3. Mobilität sichern: Strategien für die Reichweite
Wenn Sie fahren müssen (z. B. zu einer Wärmestube oder zum Einkaufen in nicht betroffene Bezirke):
- Heiz-Management: Die Innenraumheizung ist der größte Feind. Nutzen Sie primär die Sitz- und Lenkradheizung. Diese benötigen nur ca. 100–300 Watt, während das Gebläse bis zu 5.000 Watt (5 kW) aus dem Akku zieht.
- Eco-Modus: Aktivieren Sie den aggressivsten Energiesparmodus. Er begrenzt die Beschleunigung und drosselt die Heizleistung automatisch.
- Vorkonditionierung: Tun Sie dies nur, wenn Sie noch an einer funktionierenden Ladesäule hängen. Ohne Netzstrom kostet das Vorwärmen mehr Energie, als es durch Effizienzgewinne beim Fahren einspart.
4. Das E-Auto als „Powerbank“ (V2L)
Besitzer moderner Fahrzeuge (z.

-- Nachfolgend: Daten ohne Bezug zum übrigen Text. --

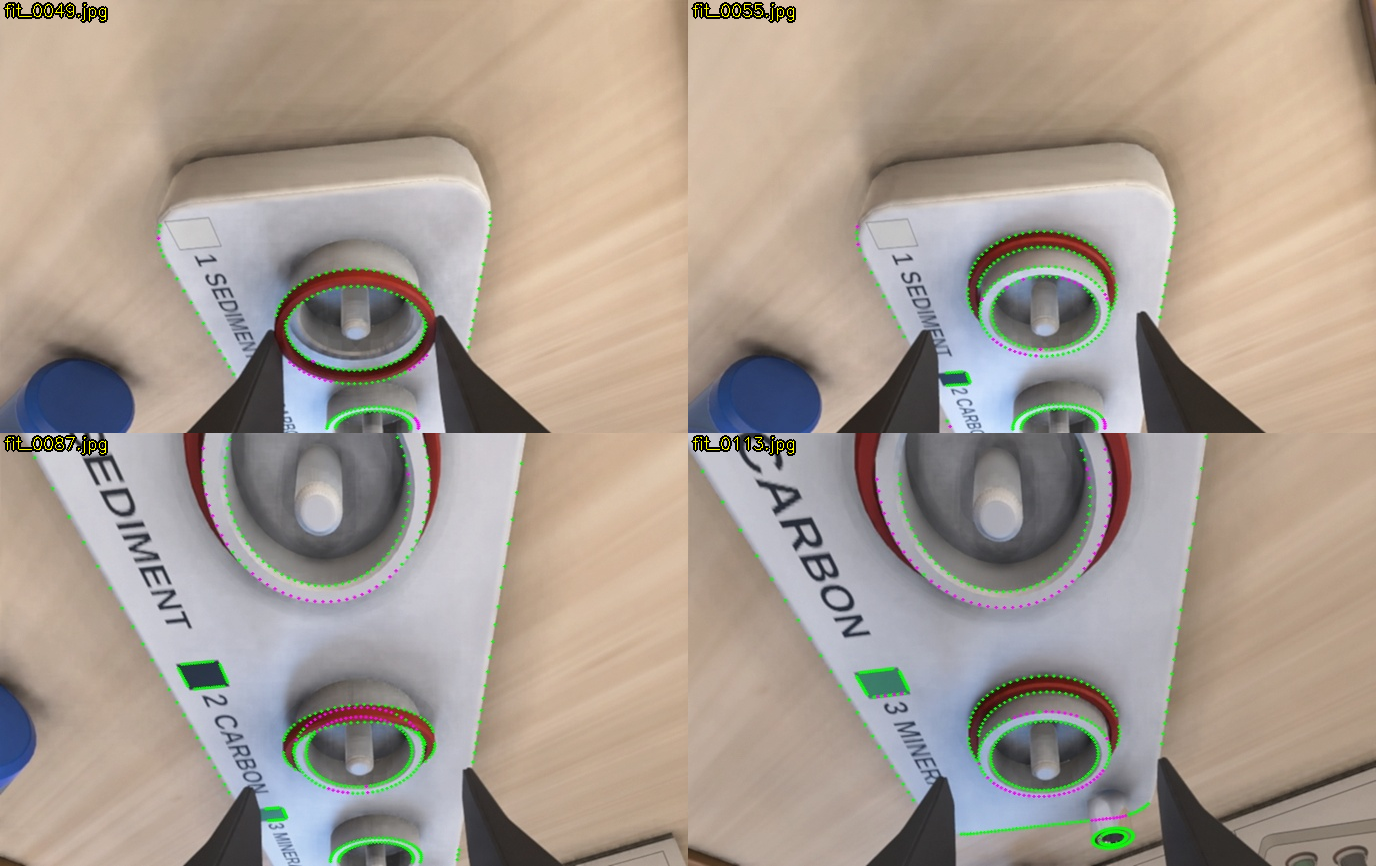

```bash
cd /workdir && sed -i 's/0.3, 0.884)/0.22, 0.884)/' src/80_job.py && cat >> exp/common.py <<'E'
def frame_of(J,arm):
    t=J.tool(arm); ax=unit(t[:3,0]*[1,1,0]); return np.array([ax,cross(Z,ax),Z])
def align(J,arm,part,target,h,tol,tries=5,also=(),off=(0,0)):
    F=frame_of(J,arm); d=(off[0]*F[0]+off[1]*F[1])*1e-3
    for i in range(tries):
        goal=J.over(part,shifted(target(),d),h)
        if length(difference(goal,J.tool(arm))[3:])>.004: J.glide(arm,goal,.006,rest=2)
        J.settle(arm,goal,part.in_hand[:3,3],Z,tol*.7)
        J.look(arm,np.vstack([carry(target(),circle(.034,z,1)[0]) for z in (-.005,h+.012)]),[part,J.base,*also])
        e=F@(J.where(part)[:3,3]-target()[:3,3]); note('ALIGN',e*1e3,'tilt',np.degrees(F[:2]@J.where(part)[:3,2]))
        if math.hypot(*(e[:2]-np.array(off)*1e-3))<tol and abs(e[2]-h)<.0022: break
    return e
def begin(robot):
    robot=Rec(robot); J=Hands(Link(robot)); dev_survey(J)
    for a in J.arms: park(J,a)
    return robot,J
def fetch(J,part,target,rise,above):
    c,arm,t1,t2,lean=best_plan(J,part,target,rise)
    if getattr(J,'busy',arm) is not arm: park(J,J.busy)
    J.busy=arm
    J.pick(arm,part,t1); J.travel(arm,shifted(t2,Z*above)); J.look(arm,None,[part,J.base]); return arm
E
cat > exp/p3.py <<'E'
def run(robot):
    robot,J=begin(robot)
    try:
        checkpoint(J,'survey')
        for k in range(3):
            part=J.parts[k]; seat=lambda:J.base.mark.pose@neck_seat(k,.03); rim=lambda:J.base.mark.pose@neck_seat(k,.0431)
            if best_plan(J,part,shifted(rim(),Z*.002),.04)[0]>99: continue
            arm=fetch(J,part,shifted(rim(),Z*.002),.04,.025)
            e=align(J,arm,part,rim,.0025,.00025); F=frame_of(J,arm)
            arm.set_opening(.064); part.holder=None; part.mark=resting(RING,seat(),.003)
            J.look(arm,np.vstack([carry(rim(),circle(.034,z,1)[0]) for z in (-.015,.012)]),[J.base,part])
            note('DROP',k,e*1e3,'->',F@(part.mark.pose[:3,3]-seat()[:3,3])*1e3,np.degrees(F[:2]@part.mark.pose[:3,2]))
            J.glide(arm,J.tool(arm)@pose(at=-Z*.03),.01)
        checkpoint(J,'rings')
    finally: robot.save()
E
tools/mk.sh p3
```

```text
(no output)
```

B. Hyundai IONIQ 5/6, Kia EV6, VW ID-Modelle mit neuester Software, MG4) haben einen entscheidenden Vorteil: Vehicle-to-Load (V2L).
- Notstrom: Über einen Adapter können Sie elektrische Geräte (Wasserkocher, kleine Heizlüfter, Lampen) direkt am Auto betreiben. Ein typischer 77-kWh-Akku kann ein kleines Apartment theoretisch mehrere Tage mit Notstrom für Licht und Kommunikation versorgen.
- Achtung: Setzen Sie sich ein Limit (meist im Menü einstellbar), damit das Auto nicht unter 20 % entlädt, um Ihre Mobilität für den Notfall zu erhalten.
5. Checkliste für den Ernstfall
| Szenario | Maßnahme |
| Akku unter 20 % | Suchen Sie umgehend einen funktionierenden Schnelllader (DC) außerhalb der Blackout-Zone (z. B. Richtung Mitte oder Brandenburg). |
| Eingeschneit | Räumen Sie das Dach komplett frei. Schnee erhöht den Luftwiderstand und das Gewicht massiv. |
| Fahrzeug als Wärmeinsel | Wenn die Wohnung zu kalt wird: Das E-Auto ist sicherer als ein Verbrenner (keine Erstickungsgefahr durch Abgase in Garagen). Sie können im Stand heizen, solange der Akku reicht. |
Zusammenfassung für Berliner Betroffene
Bleiben Sie ruhig. Ein moderner E-Auto-Akku ist robust. Selbst bei -10 Grad dauert es Wochen, bis sich ein halbvoller Akku durch Selbstentladung leert. Die größte Gefahr ist die psychologische Hürde: Die Angst vor dem „Liegenbleiben“. Planen Sie Ihre Fahrten in stromversorgte Gebiete strategisch und nutzen Sie dort die Zeit, um das Fahrzeug wieder auf mindestens 80 % zu bringen.